Relasi Ekonomi dengan Budaya Jilbab
Dalam masyarakat Islam selain perdebatan hukum jilbab ternyata problemnya lebih mengerucut lagi yaitu soal model jilbab. Kita mendengar ada istilah atau penamaan jilbab syar'i dan non syar'i. Dimana letak perbedaannya? Perbedaan keduanya sangat signifikan. Kalau model jilbab syar'i yakni busana yang dikenakan perempuan dengan ukuran besar dan panjang serta menutupi hampir keseluruhan bagian tubuh terkecuali wajah dan telapak tangan. Sedangkan yang non syar'i adalah busananya berukuran lebih pendek dan minimal menutup rambut kepala.

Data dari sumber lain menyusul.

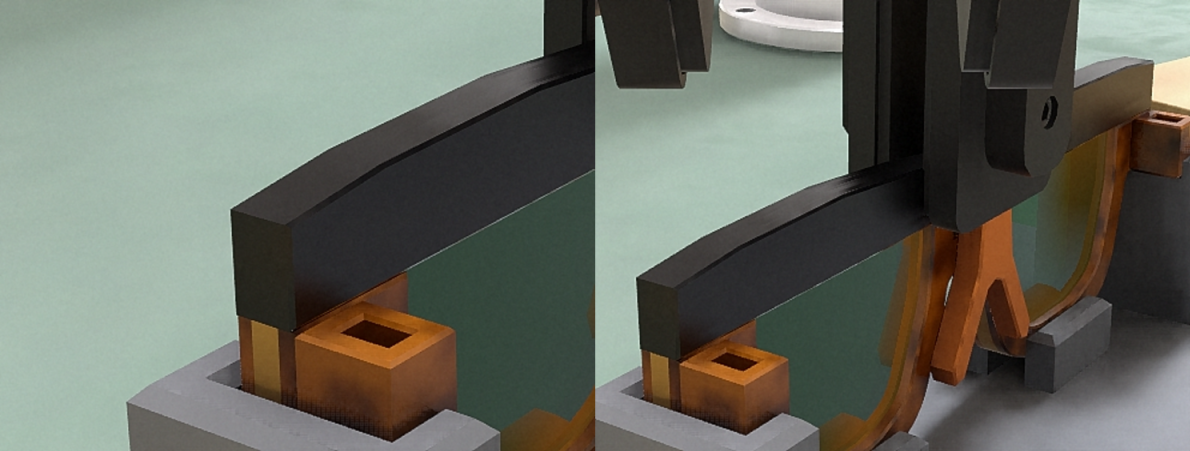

Budaya model jilbab yang berbeda tersebut menjadi referensi bagi pelaku ekonomi dengan memproduksi model jilbab baik syar'i maupun non syar'i. Sehingga untuk mengetahui perbedaannya, dapat kita lihat di toko jilbab. Atau juga bisa kita temui di lingkungan keluarga, masyarakat, tempat kerja dan sebagainya.